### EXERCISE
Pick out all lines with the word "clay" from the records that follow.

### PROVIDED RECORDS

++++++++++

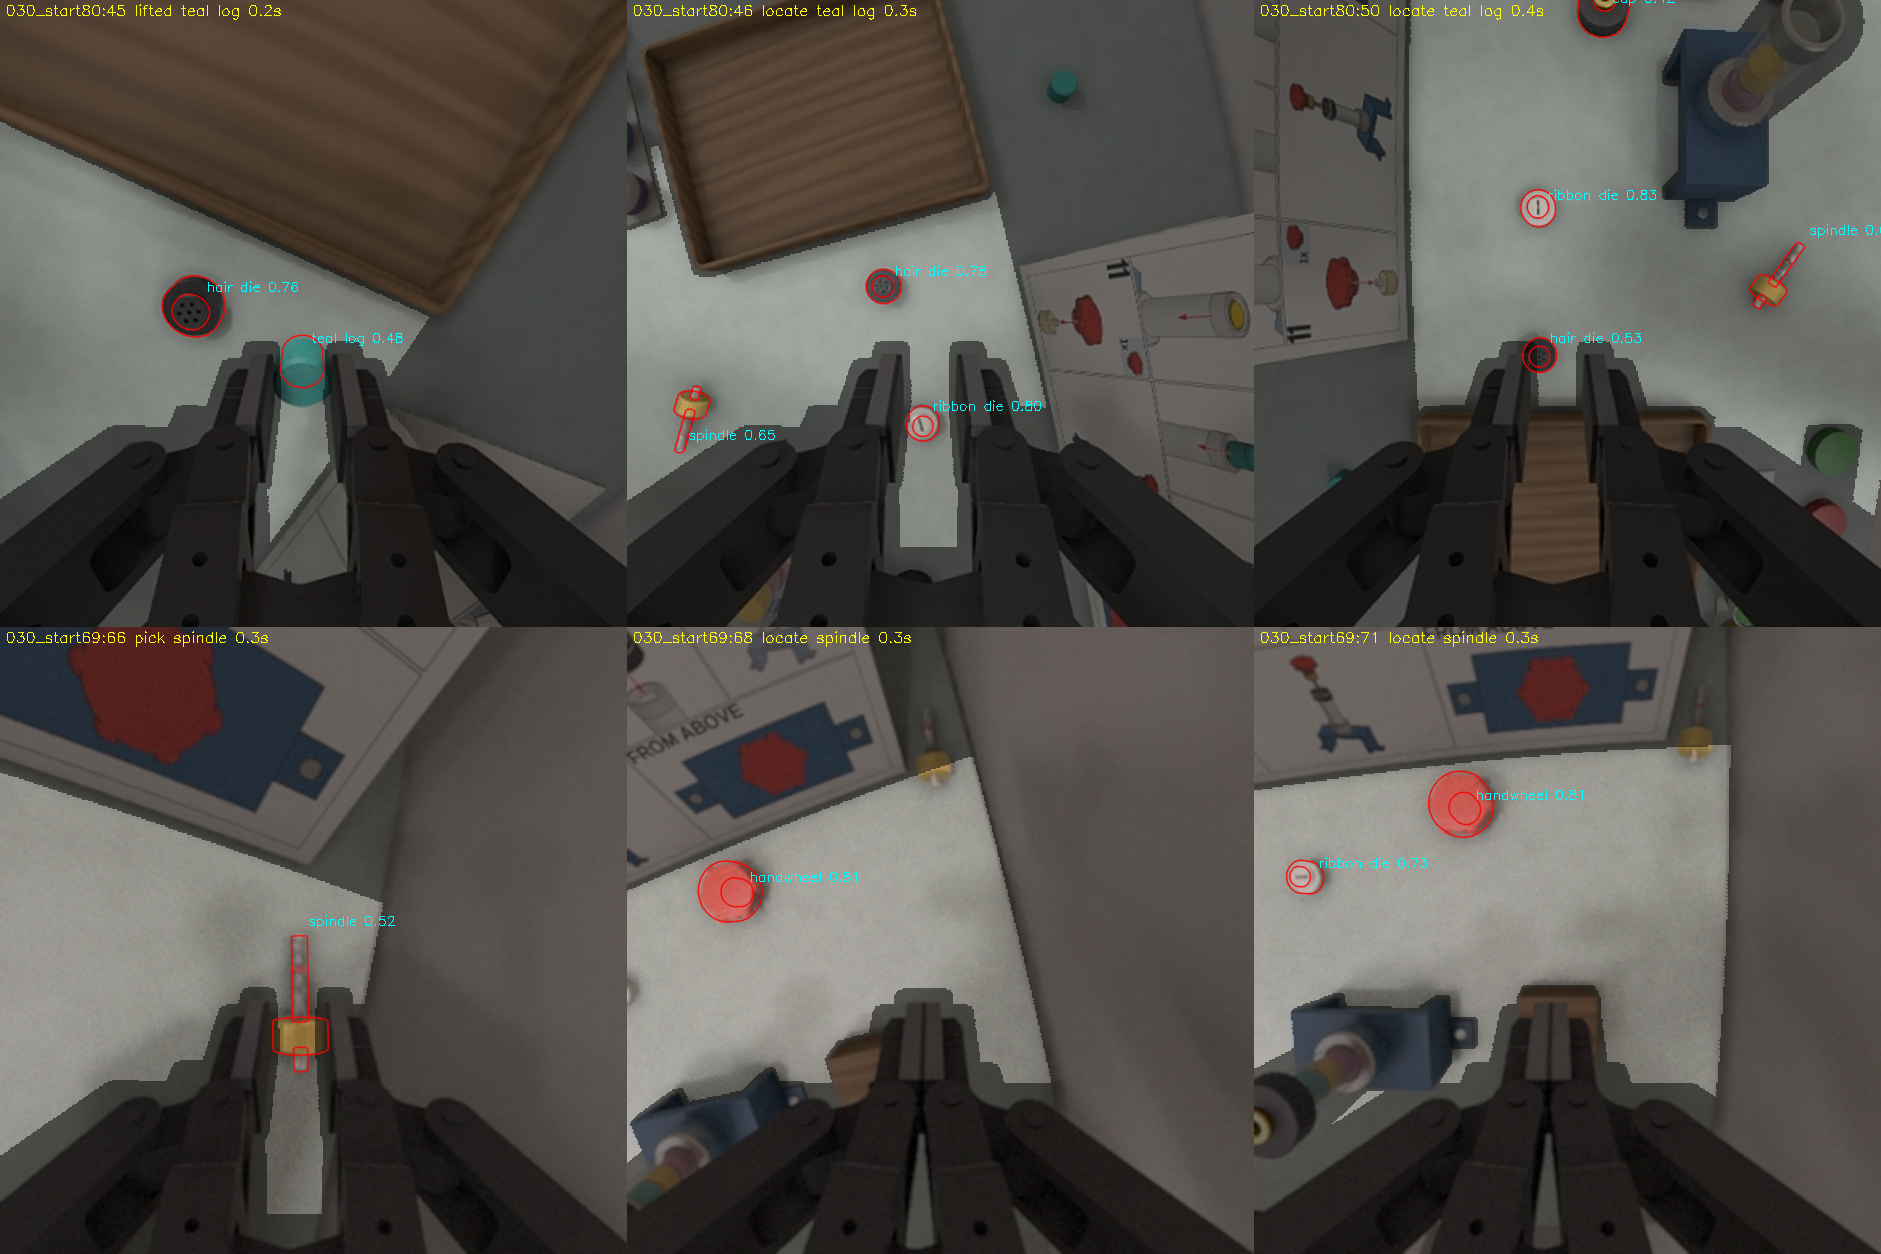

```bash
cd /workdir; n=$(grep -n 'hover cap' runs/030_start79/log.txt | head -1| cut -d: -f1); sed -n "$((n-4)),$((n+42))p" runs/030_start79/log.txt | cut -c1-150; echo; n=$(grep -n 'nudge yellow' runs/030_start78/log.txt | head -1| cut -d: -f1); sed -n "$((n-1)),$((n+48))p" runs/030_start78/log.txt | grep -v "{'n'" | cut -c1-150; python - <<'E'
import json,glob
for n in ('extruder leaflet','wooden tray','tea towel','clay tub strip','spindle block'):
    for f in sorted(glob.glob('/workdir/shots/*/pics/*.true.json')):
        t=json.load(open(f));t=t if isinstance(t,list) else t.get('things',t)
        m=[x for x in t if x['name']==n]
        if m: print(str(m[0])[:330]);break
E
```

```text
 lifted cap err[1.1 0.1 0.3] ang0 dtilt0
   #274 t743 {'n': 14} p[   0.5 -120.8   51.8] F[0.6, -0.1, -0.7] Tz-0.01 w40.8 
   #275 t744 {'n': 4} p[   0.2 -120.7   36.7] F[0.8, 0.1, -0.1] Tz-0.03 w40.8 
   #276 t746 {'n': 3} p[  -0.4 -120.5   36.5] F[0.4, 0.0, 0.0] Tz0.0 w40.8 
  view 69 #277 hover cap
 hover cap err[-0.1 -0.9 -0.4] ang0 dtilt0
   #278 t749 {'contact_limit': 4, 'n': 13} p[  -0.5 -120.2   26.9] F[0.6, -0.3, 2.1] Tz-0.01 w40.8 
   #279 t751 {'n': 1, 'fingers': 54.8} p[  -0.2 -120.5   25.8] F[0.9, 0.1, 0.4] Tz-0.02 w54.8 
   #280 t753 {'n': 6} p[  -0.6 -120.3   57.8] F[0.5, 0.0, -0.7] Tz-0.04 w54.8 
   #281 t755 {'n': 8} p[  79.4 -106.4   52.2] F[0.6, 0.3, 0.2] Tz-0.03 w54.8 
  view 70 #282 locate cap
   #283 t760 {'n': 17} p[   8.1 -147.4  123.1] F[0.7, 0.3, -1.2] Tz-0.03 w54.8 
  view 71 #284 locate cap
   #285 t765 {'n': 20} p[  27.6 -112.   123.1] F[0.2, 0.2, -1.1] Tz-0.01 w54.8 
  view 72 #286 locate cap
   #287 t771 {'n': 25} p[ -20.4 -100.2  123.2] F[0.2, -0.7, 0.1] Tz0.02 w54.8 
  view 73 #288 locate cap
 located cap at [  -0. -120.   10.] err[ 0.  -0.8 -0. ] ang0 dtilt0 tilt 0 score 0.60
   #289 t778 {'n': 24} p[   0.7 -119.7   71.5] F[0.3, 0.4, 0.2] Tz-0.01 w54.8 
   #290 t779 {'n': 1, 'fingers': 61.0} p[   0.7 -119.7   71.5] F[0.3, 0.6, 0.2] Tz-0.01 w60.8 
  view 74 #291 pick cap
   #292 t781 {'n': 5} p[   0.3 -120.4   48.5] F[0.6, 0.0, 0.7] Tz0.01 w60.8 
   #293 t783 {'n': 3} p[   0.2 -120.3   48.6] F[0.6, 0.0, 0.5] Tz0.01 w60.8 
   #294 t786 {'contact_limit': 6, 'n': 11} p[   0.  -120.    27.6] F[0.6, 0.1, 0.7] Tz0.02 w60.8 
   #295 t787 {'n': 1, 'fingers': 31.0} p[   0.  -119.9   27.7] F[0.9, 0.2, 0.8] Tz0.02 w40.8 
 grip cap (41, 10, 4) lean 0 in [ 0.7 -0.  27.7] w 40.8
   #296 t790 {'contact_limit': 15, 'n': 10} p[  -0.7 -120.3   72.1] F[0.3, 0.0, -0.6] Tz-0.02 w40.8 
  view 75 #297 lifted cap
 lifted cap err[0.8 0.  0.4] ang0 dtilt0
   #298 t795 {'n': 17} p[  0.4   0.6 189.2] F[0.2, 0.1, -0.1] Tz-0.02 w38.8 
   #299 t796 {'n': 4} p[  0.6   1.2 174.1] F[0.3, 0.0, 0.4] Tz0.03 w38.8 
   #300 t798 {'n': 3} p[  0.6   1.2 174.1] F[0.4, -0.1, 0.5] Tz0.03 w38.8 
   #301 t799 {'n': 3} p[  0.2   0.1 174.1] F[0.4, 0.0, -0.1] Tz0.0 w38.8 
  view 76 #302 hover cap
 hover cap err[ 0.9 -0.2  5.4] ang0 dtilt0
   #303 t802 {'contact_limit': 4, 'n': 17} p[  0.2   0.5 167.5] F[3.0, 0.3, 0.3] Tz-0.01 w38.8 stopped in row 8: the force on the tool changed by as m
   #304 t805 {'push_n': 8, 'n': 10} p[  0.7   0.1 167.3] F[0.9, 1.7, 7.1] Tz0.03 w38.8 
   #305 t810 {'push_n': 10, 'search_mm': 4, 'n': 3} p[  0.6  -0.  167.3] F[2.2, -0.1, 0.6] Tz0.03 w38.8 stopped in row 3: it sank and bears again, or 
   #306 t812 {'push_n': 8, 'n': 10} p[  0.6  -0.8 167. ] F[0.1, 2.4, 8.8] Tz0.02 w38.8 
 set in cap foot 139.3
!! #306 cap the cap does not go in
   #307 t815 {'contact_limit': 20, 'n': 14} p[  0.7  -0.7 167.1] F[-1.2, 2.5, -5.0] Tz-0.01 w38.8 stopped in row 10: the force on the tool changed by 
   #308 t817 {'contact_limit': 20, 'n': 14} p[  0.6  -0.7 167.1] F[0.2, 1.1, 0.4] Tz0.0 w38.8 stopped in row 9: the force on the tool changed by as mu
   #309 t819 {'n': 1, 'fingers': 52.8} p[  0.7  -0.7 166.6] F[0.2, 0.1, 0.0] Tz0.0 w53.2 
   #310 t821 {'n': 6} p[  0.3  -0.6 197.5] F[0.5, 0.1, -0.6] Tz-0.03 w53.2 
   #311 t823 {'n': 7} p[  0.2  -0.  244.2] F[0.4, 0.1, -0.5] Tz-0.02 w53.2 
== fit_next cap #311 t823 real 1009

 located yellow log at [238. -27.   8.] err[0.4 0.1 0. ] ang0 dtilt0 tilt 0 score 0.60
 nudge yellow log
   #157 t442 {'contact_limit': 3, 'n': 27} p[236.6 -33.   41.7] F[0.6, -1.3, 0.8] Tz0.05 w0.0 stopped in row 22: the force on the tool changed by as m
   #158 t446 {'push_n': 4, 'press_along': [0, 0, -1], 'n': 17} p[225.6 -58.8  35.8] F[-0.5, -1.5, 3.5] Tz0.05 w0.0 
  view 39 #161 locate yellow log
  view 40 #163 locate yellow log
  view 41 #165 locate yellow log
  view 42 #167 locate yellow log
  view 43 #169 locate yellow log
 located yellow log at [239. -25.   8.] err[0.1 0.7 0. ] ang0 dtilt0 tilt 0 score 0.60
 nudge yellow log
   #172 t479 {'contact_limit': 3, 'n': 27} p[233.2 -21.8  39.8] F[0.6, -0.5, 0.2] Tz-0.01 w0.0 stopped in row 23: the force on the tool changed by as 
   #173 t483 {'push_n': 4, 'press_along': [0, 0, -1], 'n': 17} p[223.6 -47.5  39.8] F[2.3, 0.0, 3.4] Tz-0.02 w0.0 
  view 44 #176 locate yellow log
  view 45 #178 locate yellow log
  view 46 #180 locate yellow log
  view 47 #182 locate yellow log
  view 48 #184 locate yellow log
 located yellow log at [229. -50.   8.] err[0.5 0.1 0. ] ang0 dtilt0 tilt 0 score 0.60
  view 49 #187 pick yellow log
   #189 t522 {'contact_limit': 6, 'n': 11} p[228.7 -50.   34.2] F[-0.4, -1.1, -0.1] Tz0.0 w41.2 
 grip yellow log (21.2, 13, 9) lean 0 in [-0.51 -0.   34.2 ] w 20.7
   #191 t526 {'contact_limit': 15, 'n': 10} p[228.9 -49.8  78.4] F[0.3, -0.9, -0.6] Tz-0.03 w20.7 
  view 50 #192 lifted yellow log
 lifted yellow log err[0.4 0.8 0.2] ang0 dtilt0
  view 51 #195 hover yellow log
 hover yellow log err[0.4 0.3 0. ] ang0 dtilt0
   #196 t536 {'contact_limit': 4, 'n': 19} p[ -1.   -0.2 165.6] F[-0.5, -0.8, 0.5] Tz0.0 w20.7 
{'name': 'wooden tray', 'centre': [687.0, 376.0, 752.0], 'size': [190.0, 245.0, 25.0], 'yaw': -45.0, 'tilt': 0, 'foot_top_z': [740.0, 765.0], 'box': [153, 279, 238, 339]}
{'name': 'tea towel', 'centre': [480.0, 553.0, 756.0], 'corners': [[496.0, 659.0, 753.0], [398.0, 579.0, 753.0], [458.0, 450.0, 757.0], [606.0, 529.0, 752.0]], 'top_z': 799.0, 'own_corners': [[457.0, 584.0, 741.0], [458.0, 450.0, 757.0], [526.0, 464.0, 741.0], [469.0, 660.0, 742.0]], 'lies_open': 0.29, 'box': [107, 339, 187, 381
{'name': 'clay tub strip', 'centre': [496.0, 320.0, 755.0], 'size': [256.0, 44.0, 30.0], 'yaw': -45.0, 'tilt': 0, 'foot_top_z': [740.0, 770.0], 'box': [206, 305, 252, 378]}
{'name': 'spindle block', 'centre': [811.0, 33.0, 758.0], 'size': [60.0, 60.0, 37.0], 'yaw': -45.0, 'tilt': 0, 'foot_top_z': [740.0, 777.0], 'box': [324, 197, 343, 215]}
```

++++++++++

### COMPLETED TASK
for n in ('extruder leaflet','wooden tray','tea towel','clay tub strip','spindle block'):
{'name': 'clay tub strip', 'centre': [496.0, 320.0, 755.0], 'size': [256.0, 44.0, 30.0], 'yaw': -45.0, 'tilt': 0, 'foot_top_z': [740.0, 770.0], 'box': [206, 305, 252, 378]}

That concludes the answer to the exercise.